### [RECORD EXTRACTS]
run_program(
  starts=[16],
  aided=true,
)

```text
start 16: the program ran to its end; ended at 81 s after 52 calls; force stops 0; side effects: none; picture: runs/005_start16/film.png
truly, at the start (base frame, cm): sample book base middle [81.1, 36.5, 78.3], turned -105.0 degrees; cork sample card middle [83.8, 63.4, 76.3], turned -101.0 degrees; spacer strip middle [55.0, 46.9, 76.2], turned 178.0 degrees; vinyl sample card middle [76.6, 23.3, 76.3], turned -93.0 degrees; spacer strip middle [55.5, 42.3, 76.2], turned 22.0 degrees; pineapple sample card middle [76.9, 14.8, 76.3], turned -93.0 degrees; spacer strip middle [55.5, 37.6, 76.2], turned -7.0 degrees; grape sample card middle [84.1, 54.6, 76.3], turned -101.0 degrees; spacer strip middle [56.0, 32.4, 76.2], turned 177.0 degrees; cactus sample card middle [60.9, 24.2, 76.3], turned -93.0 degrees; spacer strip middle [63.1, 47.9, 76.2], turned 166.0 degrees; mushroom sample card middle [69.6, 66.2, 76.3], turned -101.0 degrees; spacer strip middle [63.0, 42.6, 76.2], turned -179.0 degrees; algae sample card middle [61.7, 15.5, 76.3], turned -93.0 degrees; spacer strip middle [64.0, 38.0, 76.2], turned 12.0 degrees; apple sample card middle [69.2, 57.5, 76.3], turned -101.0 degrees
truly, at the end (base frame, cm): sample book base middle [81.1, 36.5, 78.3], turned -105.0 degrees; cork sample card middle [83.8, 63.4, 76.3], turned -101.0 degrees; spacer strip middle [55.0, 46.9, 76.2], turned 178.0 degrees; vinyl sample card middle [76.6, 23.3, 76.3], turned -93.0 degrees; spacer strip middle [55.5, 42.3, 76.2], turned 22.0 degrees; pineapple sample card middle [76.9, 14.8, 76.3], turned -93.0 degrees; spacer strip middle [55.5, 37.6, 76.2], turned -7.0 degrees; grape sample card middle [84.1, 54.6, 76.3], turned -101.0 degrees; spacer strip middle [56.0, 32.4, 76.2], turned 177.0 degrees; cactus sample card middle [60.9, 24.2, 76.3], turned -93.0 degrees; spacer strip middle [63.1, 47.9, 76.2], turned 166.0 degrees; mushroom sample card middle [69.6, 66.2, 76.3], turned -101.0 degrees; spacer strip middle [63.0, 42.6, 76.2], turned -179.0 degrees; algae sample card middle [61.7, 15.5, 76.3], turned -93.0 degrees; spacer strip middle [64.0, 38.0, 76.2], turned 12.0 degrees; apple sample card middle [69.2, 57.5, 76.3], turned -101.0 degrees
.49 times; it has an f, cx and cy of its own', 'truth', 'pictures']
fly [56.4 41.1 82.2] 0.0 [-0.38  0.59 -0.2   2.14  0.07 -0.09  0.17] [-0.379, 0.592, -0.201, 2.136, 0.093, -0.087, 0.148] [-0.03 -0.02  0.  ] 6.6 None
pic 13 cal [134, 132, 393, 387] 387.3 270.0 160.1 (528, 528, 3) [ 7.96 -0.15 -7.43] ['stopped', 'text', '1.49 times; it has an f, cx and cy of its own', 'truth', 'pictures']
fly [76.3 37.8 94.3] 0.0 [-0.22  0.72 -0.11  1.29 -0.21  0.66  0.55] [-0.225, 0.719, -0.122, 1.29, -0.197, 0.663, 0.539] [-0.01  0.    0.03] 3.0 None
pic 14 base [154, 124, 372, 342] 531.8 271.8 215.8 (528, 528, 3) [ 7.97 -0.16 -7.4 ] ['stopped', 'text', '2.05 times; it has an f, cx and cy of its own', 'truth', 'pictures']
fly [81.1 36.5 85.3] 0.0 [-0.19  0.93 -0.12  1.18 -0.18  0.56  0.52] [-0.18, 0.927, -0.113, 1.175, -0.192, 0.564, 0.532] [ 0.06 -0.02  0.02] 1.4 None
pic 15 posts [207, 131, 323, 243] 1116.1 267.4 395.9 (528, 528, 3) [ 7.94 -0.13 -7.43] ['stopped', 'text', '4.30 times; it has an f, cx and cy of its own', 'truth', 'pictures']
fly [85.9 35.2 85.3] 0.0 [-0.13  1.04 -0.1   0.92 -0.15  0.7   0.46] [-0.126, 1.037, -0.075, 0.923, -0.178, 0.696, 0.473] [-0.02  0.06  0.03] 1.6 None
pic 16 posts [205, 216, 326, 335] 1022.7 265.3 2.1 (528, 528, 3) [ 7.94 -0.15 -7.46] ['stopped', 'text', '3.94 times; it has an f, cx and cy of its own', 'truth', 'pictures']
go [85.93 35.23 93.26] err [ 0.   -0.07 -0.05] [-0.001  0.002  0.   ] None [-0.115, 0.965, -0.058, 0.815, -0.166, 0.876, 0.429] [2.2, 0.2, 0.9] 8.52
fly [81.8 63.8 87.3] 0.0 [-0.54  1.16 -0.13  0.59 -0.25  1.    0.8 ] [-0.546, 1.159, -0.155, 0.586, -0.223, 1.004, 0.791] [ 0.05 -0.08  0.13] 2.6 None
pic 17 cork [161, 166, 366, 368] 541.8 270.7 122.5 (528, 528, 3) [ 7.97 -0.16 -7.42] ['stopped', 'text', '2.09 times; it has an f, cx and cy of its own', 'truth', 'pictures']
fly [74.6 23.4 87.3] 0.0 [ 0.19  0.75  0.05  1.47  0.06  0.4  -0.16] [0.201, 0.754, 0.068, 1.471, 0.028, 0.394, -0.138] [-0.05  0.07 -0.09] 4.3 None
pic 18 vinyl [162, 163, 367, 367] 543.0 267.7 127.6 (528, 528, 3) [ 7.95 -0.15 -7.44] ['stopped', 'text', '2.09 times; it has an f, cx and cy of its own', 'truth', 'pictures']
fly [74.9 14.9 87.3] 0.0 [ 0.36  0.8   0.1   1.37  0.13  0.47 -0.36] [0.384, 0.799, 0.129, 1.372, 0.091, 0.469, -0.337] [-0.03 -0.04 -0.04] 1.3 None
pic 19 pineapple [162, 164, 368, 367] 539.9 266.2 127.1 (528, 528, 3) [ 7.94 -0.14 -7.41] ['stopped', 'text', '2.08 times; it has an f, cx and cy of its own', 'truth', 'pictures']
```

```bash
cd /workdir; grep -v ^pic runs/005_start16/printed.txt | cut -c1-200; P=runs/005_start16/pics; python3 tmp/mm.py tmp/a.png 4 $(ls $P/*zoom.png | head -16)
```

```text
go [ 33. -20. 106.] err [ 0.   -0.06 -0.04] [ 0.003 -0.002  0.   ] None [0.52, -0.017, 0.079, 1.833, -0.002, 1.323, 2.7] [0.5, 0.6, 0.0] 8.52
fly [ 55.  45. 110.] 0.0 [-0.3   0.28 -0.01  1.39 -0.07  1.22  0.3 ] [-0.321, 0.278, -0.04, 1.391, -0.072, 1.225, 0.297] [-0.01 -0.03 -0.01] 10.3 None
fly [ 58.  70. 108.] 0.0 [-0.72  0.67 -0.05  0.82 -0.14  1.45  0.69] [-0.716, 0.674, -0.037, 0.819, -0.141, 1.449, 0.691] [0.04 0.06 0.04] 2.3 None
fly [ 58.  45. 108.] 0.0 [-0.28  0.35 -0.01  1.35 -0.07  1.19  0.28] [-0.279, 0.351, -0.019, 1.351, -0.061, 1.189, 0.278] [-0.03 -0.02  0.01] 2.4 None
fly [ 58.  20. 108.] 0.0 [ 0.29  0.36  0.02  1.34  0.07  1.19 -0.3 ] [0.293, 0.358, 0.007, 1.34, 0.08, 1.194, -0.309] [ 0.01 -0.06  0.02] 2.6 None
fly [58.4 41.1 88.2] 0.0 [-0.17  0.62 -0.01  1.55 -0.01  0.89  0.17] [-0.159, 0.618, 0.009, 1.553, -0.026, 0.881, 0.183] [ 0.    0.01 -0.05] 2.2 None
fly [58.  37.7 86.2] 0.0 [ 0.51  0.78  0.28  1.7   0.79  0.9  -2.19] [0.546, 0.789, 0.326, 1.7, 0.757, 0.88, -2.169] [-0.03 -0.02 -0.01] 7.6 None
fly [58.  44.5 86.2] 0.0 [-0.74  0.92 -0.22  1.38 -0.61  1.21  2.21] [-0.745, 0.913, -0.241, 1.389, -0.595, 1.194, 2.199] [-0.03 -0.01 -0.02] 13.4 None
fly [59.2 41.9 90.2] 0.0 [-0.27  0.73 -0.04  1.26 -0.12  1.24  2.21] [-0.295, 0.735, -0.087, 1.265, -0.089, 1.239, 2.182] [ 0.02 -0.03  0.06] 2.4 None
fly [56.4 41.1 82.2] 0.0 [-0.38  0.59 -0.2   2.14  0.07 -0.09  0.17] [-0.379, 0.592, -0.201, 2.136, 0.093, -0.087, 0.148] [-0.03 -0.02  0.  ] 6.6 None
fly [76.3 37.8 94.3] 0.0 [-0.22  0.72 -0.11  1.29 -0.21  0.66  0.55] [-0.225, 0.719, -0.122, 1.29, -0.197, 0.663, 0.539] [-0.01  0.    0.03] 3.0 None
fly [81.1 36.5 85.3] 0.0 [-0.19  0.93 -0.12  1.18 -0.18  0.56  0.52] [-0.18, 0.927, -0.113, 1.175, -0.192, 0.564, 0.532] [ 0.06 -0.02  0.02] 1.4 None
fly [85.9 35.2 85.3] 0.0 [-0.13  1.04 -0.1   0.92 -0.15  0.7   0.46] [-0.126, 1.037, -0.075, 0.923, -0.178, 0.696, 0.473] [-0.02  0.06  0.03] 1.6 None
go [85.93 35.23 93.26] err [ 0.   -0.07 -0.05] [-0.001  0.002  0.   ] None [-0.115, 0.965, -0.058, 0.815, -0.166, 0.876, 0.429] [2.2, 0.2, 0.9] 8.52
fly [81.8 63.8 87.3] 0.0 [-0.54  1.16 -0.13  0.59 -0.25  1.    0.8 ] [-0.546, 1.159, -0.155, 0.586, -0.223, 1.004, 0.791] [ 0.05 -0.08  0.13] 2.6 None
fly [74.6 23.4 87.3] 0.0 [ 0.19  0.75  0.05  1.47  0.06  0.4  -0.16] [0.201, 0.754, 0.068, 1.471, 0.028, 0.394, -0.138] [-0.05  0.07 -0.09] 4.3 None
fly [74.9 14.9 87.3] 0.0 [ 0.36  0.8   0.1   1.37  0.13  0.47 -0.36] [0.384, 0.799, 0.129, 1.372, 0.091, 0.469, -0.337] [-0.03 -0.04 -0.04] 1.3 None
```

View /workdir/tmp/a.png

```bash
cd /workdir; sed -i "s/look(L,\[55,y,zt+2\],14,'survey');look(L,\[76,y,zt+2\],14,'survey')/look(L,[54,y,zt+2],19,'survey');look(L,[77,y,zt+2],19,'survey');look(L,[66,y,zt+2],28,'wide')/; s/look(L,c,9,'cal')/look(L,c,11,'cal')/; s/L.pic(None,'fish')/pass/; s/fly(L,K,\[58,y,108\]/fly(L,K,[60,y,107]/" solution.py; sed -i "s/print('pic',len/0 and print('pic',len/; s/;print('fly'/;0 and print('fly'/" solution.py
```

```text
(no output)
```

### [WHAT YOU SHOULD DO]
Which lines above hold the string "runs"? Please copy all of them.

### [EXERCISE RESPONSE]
start 16: the program ran to its end; ended at 81 s after 52 calls; force stops 0; side effects: none; picture: runs/005_start16/film.png
cd /workdir; grep -v ^pic runs/005_start16/printed.txt | cut -c1-200; P=runs/005_start16/pics; python3 tmp/mm.py tmp/a.png 4 $(ls $P/*zoom.png | head -16)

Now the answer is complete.